As in other studies evaluating refill adherence, we cannot determine that having had the medications dispensed actually means that they have been consumed by the participants. We can however be quite certain that these medications are considered in use by the participants, as previously shown in the validation study [27].

When measuring PDC for combination therapies for either antihypertensive or lipid-lowering treatment, we considered a day to be covered if the participants had at least one medication available. We could therefore not determine if the participants using combination therapies used all the antihypertensive drugs or LLDs prescribed, and this might have led us to overestimate the true adherence.

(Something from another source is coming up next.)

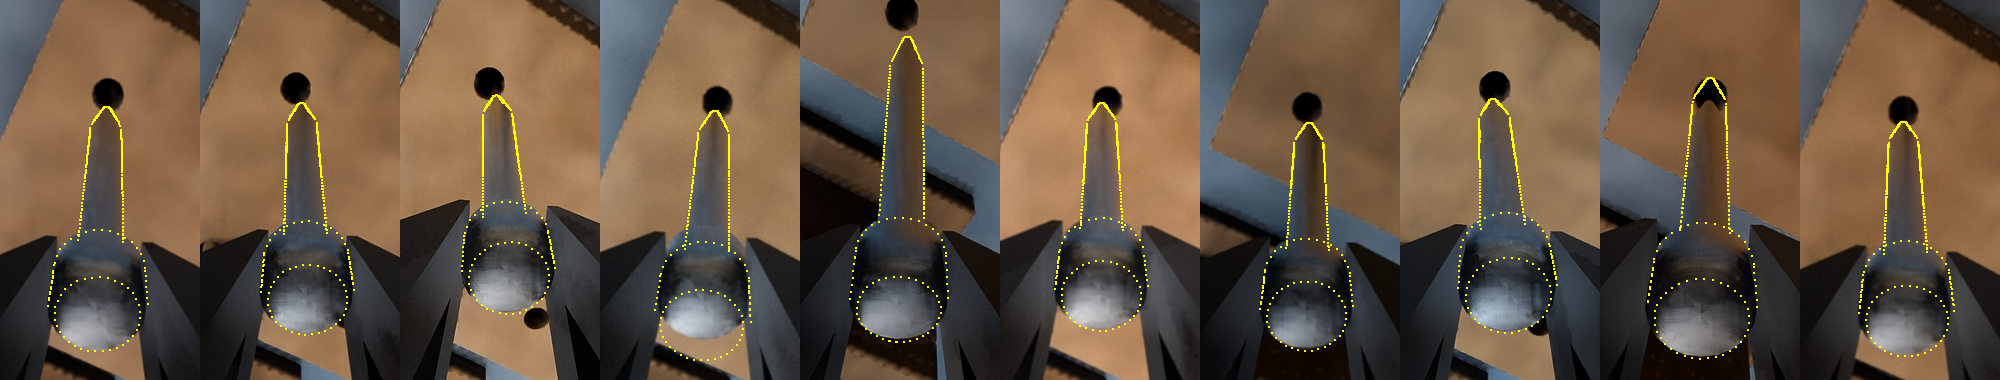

Finally, and perhaps most importantly, the proportions of variance in LDL-cholesterol, and in systolic and diastolic blood pressure, explained by our models were low (4.2–9.9%), indicating that other factors also contribute to the observed variance. As this is an observational study, our results might also have been influenced by unmeasured confounders.

Conclusion

Adherence to lipid-lowering drugs, antihypertensive drugs, and acetylsalicylic acid among persons with coronary heart disease was high despite low achievement of treatment goals for blood pressure and LDL-cholesterol. Adherence to lipid-lowering drugs was significantly associated with lower LDL-cholesterol, while adherence to antihypertensive drugs was not significantly associated with either systolic or diastolic blood pressure. This suggests that these participants might not receive optimal medication treatment and that perhaps dosages or numbers or combinations of medications are insufficient. More research is needed to explore this.